Говоря о помощи русскому языку, надо заметить, что дело не только в самом языке, а в той зоне, что обслуживается им. Она связана с русской культурой, нашим социальным обликом, каким бы он ни был - печальным или вселяющим оптимизм. Мы прежде всего этой зоной являемся частью мировой культуры. Поэтому пренебрегать возможностью участвовать в этом общекультурном движении мы не можем. Не так все плохо, как полагают газеты, с бытием нашего языка за рубежом. В сравнительно недавнее время мне довелось открывать курсы русского языка на Мальте, где наш язык входит в список предметов, по которым сдается вступительный экзамен в университет.

Теперь раздаются жалобы: в России стали меньше читать. Справедливо. Однако обольщаться прошлым не стоит. Мы и раньше меньше читали, чем, скажем, в США, где в год производилось 300 кг бумаги на душу населения (у нас - 30). Когда-то путешествуя по Америке, я остановился у одного фермера; мы всю ночь треплемся, тары-бары, а я смотрю: у него бесчисленное количество газет, он получает, оказывается, штук 30 журналов; обычный фермер.

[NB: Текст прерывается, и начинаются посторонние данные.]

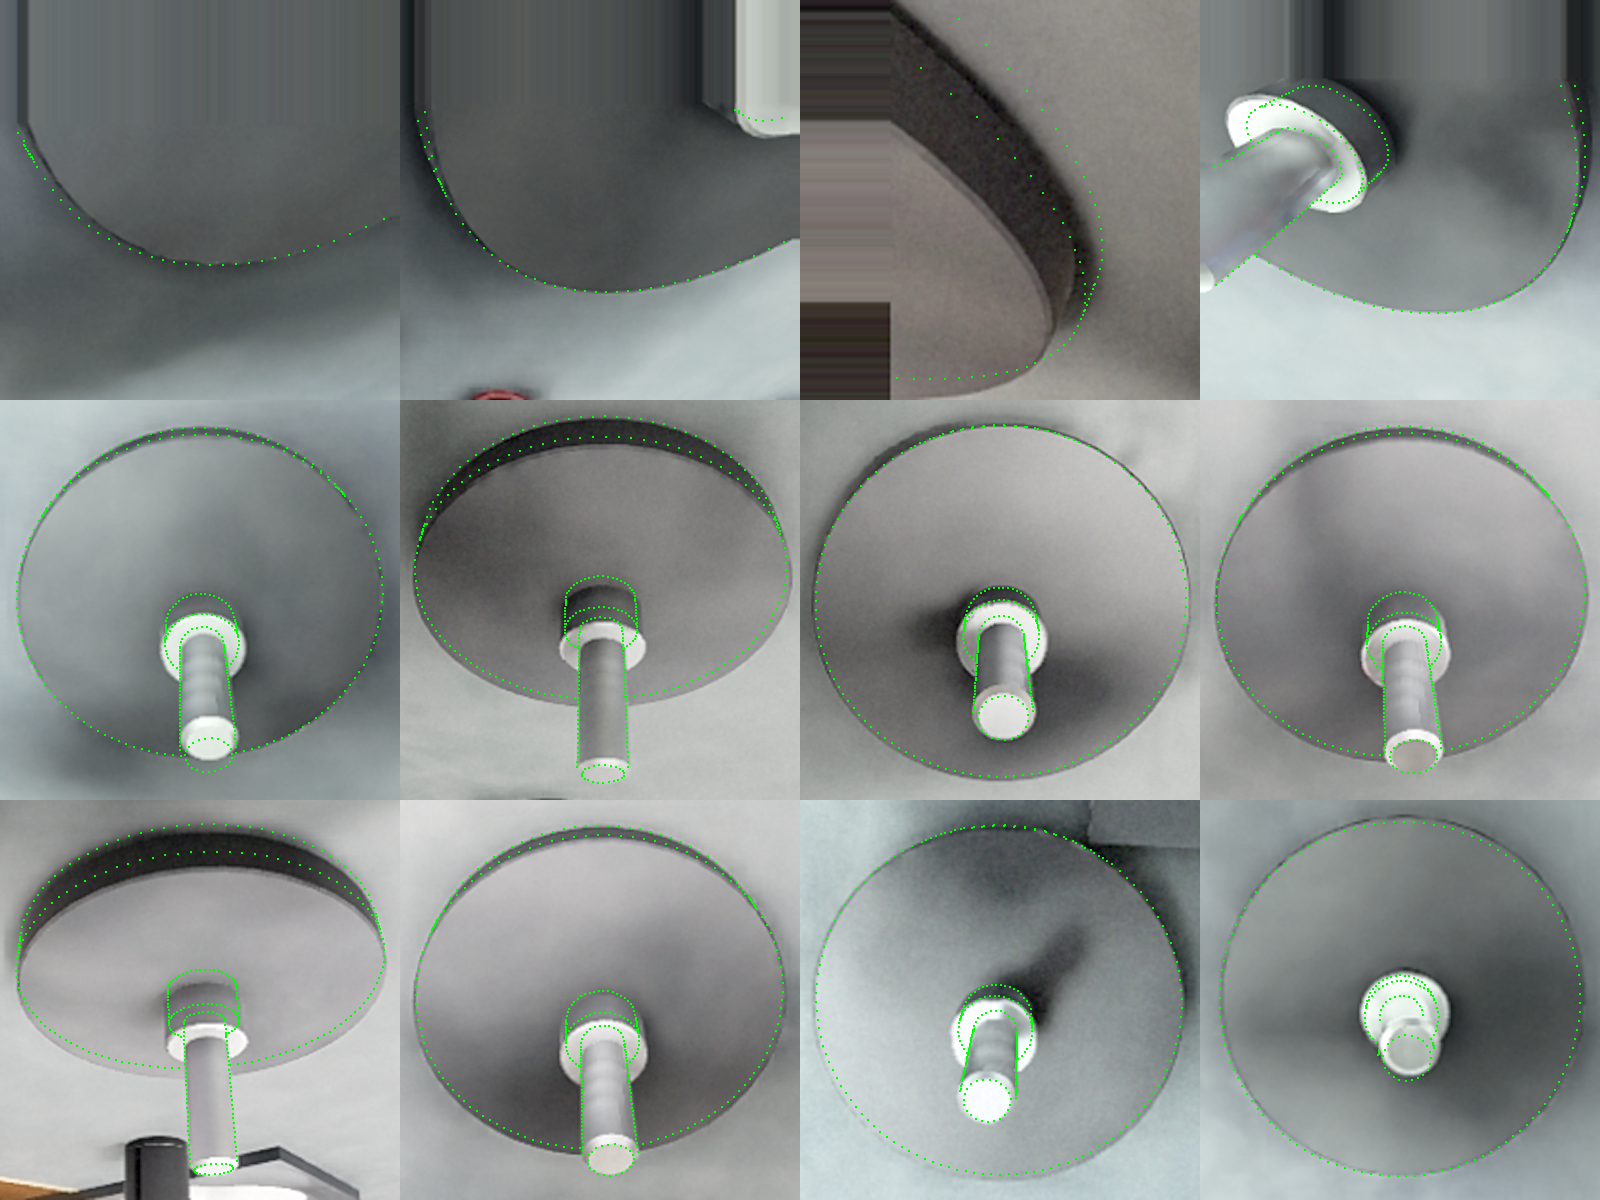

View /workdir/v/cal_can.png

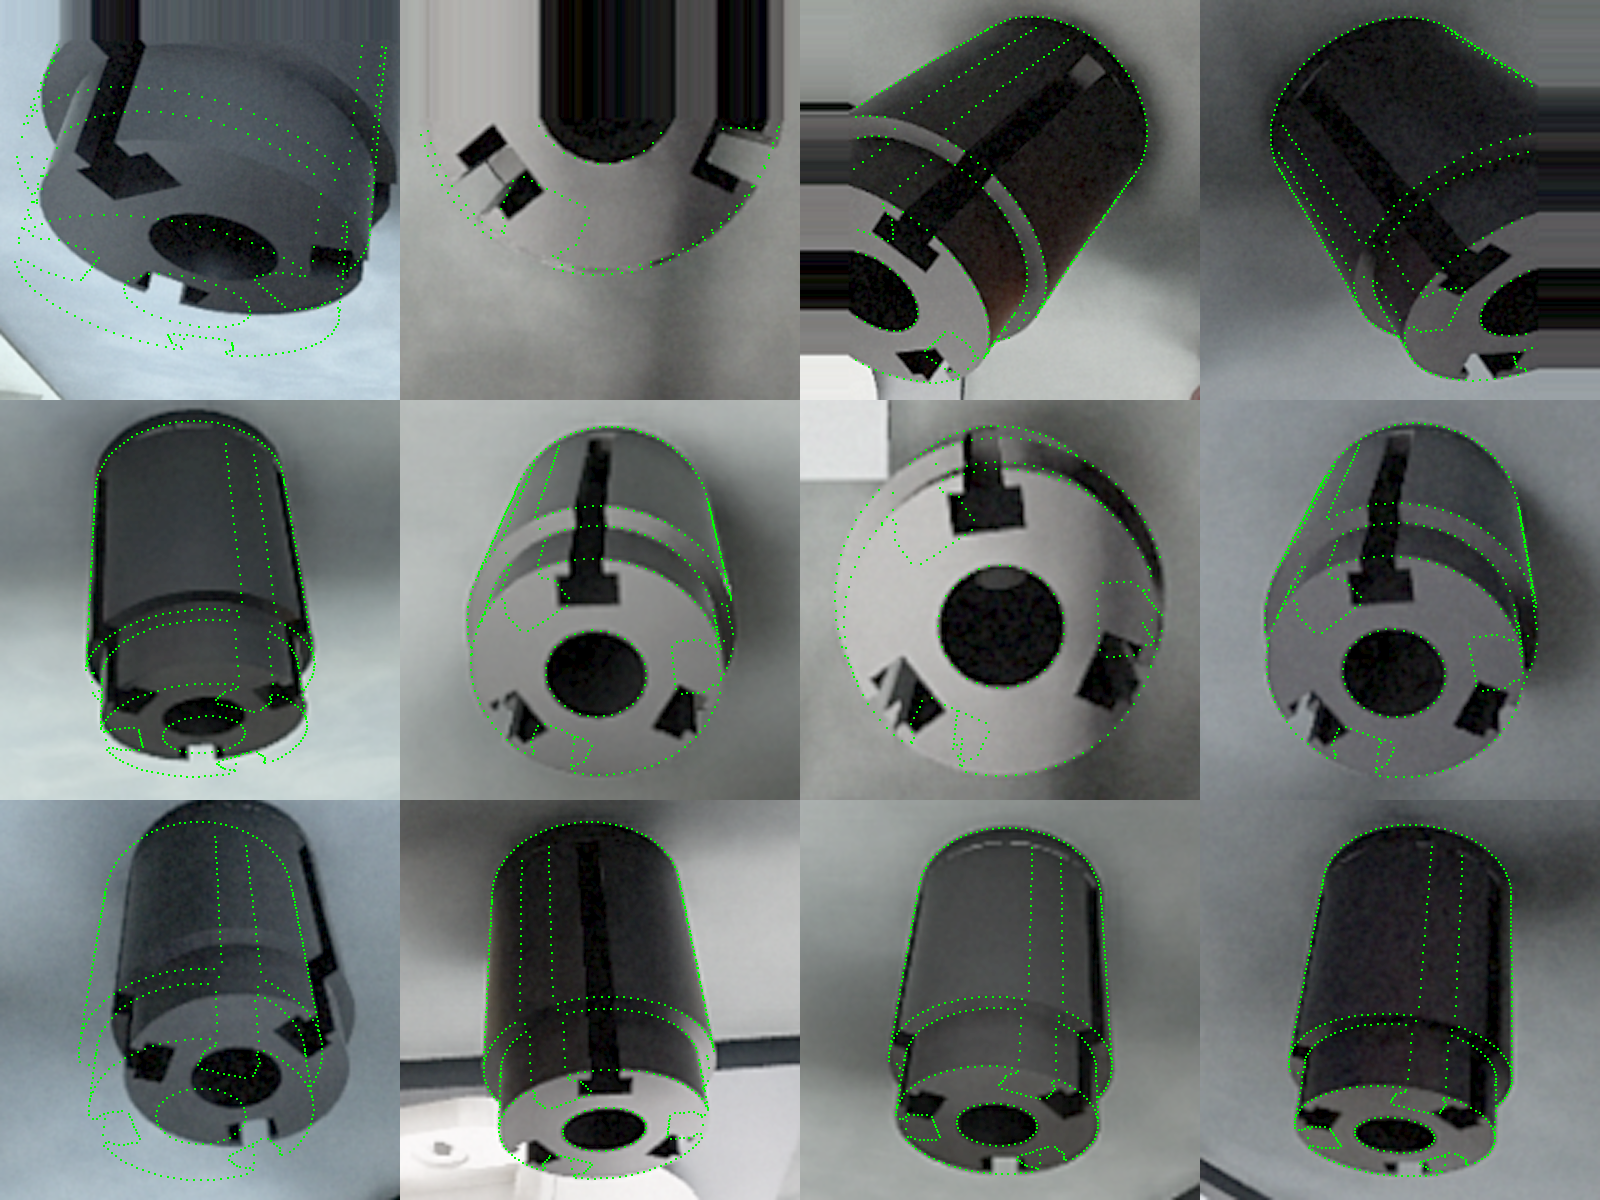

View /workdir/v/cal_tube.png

В отношении к образованию американцы идут японским путем. А каков последний? В университете в Токио (где я работал) есть факультет воспитания. По субботам там собираются студенты всех других факультетов и изучают науки по воспитанию. В США был реализован проект, по которому первые два курса обучения студентов были гуманитарные, а потом уж начиналась специализация. Вот так создается гражданское общество. Это ведь студенты США остановили войну во Вьетнаме, авантюру своего правительства. Куда уж нашим студентам, которые особенно в последние годы поставлены в унизительные условия совмещения и борьбы за физическое существование - тут гражданские порывы уничтожаются на корню. Маленькое отступление. Кажется, власть боится студентов (помнит политические события во Франции и США) больше жалующихся шахтеров. В апреле 1995 года на экранах телевидения были показаны бастующие шахтеры Приморья. А потом - выступление премьера Черномырдина, который сказал: это еще ничего - выступающие шахтеры, а вот если будут бастовать студенты? У японцев же еще большая гуманитаризация процесса образования. Там хорошо поняли, что научно-технический прогресс лучше всего осуществляется с помощью именно гуманитарных наук. У нас же - тотальное, в том числе государственное наступление, например, на философию, самую фундаментальную гуманитарную науку: дескать, слишком абстрактна.